Criticizing is Not Complaining

Most bloggers expect and receive their fair share of stupid comments. It’s kind of an occupational hazard.

However, one recurring theme I see in comments–both on my writing and that of other opinion writers–disappoints me the most. That theme is always some variation on the following: “Sure, this is a problem. But it’s not worth writing about. I hate it when people complain about stuff that’s never going to change anyway.”

First of all, it’s important to distinguish between complaining and criticizing. Complaining is whiny and usually only points out something that’s crappy without explaining why it’s crappy, let alone proposing a way to make it better. Complaining is what people do when they post Facebook statuses about how much they hate Mondays or how annoyed they are about a new rule at school or work. Complaining is usually intended to generate sympathy, although it often fails at doing so because it is irritating.

Criticizing is very different. It involves describing an issue and explaining why it’s problematic. A good critic should also offer some suggestions for change, though that’s not absolutely necessary. (Sometimes those suggestions are best identified by reading a critic’s entire body of work; for instance, many of my posts describe problems that could be ameliorated through increased attention to mental health in our society, but I don’t always explicitly state that in each post.) The primary goal of criticism is not to elicit sympathy or attention for the writer, but to point readers’ attention to a subject that the writer thinks is important.

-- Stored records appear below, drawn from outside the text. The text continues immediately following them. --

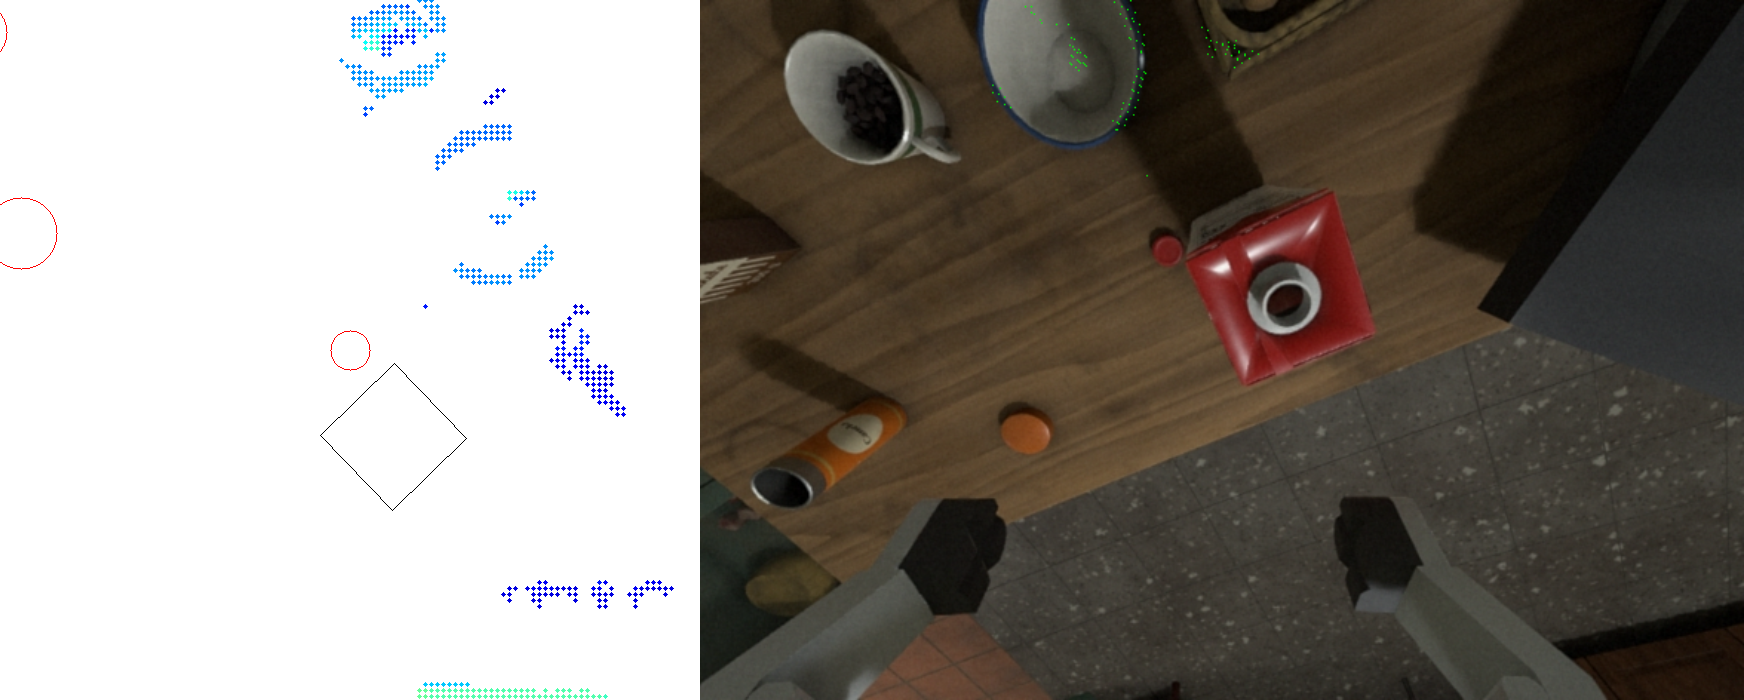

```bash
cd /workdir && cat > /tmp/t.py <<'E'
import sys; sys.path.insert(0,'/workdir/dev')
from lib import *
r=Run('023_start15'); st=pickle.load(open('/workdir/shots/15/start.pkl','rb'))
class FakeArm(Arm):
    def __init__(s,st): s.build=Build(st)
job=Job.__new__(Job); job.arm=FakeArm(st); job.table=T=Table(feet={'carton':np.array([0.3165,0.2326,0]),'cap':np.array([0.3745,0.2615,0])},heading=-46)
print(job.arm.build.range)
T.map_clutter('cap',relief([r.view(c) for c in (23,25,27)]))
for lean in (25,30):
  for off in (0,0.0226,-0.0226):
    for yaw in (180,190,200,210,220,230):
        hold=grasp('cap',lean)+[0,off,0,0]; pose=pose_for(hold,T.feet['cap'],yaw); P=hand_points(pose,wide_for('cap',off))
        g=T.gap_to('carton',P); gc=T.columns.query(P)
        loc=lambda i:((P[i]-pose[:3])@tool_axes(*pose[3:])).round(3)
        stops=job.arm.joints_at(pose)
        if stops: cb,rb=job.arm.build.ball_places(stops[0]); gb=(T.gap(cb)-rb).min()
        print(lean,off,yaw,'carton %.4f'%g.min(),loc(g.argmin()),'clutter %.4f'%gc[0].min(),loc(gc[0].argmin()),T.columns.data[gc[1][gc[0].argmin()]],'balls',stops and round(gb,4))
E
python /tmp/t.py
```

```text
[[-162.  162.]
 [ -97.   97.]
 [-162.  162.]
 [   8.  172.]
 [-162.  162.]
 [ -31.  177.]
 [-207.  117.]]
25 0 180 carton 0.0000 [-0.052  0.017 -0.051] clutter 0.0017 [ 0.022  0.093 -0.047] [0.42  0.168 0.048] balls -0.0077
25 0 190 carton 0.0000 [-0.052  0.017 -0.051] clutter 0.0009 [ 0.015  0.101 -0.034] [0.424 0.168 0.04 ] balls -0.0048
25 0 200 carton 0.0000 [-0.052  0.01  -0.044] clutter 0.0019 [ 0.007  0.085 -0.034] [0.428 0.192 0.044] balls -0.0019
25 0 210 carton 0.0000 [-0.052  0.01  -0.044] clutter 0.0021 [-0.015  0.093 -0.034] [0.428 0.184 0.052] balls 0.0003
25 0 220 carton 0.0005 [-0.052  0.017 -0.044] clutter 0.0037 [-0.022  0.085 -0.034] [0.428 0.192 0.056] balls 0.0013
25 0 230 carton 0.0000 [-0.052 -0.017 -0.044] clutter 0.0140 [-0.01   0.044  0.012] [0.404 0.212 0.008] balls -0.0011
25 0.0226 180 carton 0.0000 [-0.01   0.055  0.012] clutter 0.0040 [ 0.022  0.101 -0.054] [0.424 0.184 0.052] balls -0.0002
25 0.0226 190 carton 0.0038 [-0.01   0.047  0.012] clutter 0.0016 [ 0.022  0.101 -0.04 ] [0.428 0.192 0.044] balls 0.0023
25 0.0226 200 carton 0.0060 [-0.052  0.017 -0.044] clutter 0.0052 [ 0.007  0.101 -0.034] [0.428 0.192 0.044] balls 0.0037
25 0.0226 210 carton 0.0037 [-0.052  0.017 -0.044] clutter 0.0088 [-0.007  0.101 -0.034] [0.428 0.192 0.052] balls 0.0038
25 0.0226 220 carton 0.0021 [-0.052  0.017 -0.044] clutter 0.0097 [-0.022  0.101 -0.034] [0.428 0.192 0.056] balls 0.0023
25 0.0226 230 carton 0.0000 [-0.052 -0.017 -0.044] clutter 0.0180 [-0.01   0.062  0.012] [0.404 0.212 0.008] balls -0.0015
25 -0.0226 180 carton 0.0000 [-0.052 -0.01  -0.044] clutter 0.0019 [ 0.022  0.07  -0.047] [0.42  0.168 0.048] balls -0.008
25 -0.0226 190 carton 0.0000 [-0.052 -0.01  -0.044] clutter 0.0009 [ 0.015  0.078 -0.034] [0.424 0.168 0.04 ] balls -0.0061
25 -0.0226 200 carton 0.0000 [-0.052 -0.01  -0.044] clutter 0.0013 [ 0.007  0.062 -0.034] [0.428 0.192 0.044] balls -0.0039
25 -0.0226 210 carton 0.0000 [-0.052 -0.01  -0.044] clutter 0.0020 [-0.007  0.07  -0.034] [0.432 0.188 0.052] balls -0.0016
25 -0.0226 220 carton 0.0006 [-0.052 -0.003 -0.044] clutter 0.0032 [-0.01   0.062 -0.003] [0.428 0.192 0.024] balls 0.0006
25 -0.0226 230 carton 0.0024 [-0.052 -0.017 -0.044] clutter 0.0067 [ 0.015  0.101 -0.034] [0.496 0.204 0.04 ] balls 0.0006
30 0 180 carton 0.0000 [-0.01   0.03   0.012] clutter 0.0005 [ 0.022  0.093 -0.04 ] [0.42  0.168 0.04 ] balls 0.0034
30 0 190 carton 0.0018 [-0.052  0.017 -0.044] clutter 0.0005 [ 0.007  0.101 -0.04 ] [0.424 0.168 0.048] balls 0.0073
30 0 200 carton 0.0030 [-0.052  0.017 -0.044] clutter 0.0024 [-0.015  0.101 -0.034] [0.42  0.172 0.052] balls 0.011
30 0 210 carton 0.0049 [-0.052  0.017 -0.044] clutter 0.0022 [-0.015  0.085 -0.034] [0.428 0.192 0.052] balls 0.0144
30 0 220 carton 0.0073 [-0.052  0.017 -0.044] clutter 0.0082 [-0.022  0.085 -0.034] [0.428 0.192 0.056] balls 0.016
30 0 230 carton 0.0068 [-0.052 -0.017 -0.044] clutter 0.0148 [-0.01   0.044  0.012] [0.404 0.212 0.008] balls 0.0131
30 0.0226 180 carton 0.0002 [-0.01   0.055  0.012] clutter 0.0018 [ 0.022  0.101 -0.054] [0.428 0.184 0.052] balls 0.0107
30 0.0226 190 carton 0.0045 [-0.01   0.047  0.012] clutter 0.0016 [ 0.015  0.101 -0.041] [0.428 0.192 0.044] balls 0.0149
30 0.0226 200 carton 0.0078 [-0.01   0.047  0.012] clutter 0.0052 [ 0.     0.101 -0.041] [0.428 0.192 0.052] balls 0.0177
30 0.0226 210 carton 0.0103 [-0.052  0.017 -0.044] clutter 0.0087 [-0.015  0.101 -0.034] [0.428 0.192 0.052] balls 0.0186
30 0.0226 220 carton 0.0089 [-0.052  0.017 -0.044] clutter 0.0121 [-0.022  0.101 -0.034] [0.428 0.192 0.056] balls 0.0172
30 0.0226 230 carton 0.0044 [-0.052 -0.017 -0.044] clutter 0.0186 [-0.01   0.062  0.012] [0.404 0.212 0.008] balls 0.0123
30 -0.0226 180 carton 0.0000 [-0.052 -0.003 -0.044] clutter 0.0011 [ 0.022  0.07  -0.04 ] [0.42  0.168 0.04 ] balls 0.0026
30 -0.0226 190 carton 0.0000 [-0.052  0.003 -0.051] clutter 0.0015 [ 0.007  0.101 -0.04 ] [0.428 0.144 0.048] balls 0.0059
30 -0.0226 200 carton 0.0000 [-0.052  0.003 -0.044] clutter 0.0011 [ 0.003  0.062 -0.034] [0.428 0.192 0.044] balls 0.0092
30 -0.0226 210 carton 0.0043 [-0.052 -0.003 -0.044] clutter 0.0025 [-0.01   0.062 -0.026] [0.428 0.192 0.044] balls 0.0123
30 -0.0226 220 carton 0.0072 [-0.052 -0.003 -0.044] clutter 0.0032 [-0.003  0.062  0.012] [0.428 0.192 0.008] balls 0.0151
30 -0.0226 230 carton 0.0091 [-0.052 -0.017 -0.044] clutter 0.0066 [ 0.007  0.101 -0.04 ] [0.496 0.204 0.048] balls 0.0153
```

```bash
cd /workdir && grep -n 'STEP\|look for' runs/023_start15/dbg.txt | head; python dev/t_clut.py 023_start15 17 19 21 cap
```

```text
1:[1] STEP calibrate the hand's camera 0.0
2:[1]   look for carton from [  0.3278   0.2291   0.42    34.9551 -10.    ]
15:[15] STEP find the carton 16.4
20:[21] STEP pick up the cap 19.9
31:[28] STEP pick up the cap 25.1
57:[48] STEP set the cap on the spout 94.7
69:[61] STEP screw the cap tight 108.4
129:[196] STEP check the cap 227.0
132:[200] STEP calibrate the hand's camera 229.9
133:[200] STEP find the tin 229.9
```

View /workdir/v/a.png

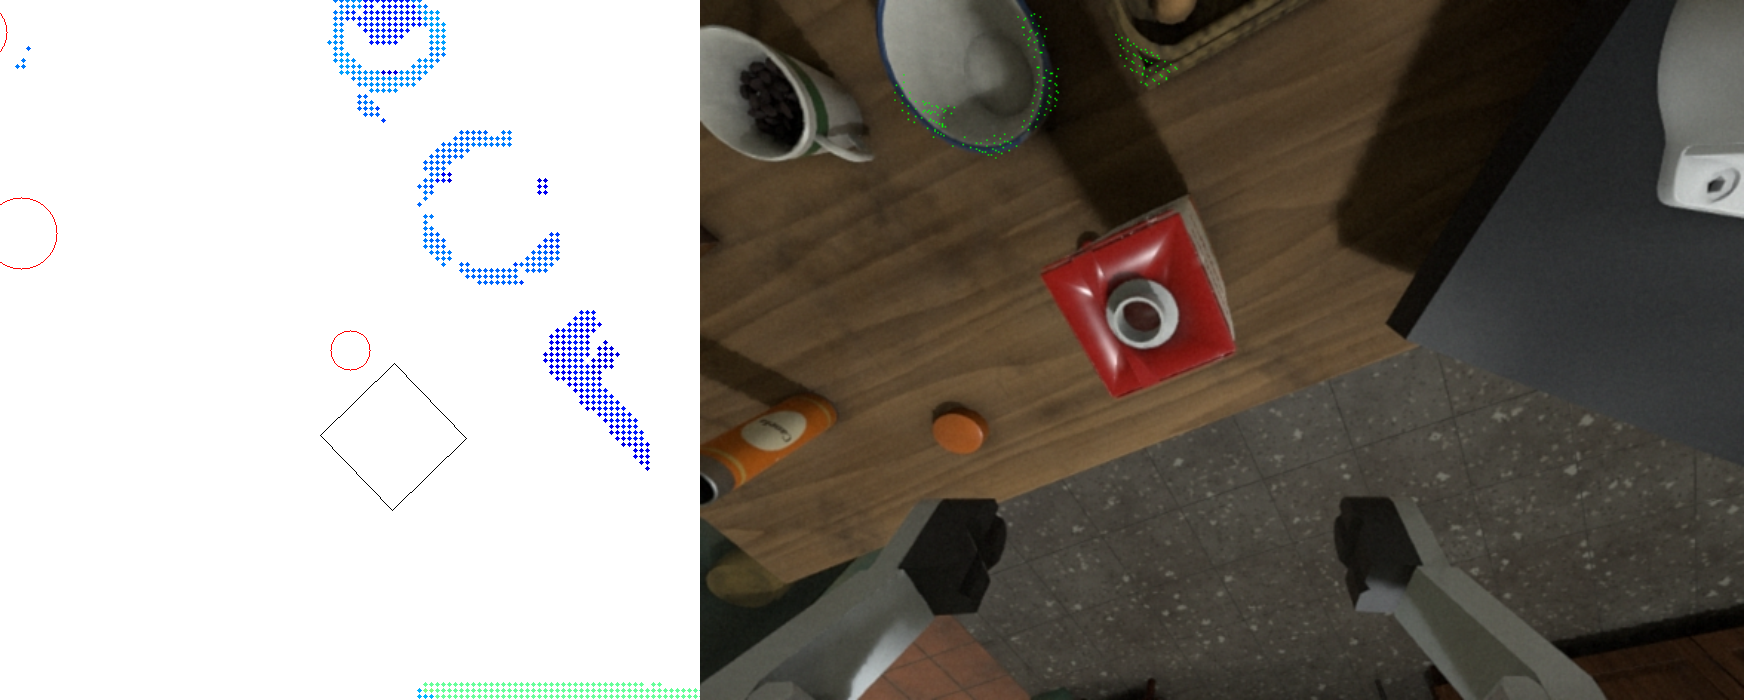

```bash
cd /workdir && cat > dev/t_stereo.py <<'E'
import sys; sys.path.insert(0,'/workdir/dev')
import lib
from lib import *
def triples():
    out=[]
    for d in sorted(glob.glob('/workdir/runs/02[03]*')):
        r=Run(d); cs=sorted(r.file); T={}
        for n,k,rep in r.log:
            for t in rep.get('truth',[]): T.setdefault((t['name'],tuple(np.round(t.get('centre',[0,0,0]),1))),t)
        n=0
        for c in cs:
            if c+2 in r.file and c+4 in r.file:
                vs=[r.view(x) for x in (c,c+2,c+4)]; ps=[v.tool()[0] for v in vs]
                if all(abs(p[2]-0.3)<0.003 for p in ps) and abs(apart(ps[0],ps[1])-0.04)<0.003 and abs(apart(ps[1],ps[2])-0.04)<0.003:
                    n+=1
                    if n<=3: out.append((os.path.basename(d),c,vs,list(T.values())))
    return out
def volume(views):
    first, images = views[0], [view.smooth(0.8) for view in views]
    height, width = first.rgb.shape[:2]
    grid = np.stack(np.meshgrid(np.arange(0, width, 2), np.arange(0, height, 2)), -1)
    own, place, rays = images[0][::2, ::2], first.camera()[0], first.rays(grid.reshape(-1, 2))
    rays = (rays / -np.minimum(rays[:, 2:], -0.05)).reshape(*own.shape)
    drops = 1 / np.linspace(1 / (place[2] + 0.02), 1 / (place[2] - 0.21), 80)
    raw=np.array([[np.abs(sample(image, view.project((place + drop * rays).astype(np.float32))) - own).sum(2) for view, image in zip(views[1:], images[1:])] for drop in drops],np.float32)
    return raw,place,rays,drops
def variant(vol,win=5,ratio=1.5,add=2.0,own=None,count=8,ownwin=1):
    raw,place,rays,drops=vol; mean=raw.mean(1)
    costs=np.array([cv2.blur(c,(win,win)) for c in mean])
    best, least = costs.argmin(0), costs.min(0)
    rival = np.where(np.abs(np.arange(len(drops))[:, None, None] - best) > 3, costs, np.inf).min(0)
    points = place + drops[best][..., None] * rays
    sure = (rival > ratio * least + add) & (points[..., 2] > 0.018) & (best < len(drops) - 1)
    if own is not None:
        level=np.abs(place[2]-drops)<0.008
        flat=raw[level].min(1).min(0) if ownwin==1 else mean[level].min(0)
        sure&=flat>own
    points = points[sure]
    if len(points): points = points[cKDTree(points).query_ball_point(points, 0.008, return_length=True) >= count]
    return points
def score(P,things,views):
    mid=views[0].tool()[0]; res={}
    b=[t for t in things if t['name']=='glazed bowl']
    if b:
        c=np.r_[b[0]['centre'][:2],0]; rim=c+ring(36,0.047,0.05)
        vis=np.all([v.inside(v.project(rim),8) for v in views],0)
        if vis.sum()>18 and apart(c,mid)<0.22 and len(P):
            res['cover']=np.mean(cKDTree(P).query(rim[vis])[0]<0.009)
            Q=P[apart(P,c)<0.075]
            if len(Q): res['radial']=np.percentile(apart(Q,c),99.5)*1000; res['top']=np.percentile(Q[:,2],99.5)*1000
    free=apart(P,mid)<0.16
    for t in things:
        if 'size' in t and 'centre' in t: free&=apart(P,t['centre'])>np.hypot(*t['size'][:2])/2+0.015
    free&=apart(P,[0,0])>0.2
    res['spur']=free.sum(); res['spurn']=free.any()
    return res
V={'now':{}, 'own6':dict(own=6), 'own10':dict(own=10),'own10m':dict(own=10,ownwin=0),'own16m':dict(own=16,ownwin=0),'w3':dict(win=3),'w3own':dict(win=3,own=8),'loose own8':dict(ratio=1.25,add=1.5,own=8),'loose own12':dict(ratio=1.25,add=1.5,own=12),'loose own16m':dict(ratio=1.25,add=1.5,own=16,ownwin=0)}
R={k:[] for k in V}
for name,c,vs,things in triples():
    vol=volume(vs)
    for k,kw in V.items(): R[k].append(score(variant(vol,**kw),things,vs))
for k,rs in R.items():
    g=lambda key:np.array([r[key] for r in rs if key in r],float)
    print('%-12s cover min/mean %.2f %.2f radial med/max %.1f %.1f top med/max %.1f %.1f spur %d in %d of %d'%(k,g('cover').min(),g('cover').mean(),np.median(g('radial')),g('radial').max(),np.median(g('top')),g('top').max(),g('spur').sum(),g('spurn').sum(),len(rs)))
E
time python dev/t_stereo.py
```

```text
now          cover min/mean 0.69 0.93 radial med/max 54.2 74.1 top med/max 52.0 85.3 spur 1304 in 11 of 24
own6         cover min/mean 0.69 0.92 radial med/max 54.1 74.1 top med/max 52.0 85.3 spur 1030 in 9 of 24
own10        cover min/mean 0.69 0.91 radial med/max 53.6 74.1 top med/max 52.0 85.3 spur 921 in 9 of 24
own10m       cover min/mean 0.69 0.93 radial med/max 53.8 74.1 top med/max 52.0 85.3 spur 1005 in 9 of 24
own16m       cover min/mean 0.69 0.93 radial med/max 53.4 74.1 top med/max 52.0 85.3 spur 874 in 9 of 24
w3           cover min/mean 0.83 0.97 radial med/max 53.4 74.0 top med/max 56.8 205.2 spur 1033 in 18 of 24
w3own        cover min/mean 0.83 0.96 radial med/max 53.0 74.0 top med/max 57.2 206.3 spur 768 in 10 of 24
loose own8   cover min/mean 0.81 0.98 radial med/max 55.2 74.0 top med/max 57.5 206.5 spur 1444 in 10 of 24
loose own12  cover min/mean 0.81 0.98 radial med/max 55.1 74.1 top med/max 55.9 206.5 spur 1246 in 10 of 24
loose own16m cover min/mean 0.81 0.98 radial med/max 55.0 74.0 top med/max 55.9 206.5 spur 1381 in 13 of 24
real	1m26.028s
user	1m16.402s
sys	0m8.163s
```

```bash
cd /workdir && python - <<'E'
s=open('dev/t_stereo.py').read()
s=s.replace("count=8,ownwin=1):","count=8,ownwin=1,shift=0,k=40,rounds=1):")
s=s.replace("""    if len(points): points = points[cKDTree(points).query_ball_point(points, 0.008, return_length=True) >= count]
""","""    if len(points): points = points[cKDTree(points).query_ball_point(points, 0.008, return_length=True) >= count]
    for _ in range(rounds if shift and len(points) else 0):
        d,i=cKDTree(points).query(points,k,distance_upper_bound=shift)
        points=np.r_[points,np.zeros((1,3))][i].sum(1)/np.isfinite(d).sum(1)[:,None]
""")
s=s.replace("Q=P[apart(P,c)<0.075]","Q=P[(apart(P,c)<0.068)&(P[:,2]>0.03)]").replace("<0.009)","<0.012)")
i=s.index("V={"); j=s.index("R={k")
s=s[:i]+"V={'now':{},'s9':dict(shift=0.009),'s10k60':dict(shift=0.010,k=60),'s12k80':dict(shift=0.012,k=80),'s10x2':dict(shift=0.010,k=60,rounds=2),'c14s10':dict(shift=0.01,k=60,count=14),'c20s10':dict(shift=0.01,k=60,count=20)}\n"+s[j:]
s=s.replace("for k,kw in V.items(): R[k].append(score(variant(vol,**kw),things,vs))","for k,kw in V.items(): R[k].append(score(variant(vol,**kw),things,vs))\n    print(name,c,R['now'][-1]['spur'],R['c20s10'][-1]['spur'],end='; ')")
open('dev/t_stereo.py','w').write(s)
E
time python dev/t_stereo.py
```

Readers who misinterpret the purpose of critical writing are doing a disservice to the writer and to themselves. Because these readers usually only write when it’s required for school or work or when they want to share something with their friends on Facebook, they fail to recognize the fact that, to other people, writing can have a greater purpose than that. Although most writers enjoy receiving compliments on their work, they don’t do it solely for those compliments; they do it for any number of reasons that the reader may not know. So why assume the worst?

In other words, I really hate it when people dismiss my writing as “complaining.” If that’s really what you think it is, you’re missing the point by a pretty wide margin.

Supposing a given reader has already made the decision to view all serious, critical writing as “whiny” and unworthy of his or her attention, that still leaves the question of why it’s necessary to demand that the writer stop producing it. The comments I see to this effect rarely just say that they dislike the piece in question; they usually tell the writer to “stop complaining” or that “this isn’t worth writing about.”

This really bewilders me because one would think that people would learn over time which writers they enjoy reading, and which ones irritate them. If you don’t think someone’s writing is worth your time, that means you shouldn’t read it. It doesn’t mean they should stop writing it.

Then there are the readers who claim to agree with my point, but who think that I shouldn’t write about it because…well, just because. Usually they’ll say that there’s no point, that it’s not going to change anyway, that I’m only going to annoy people with my “complaining,” that bringing attention to the problem will cause undue criticism of certain groups or values that the reader holds dear, or–my personal favorite–that I’ll just make people realize how shitty things really are (and, of course, that’s a bad thing).

I’ll grant that there’s a fairly decent chance that nothing I personally write will ever change the world, unless I become very well-known someday. Most writers aren’t going to single-handedly change anything. But enough criticism and conversation creates an environment in which change is possible, because it places certain issues on our cultural agenda.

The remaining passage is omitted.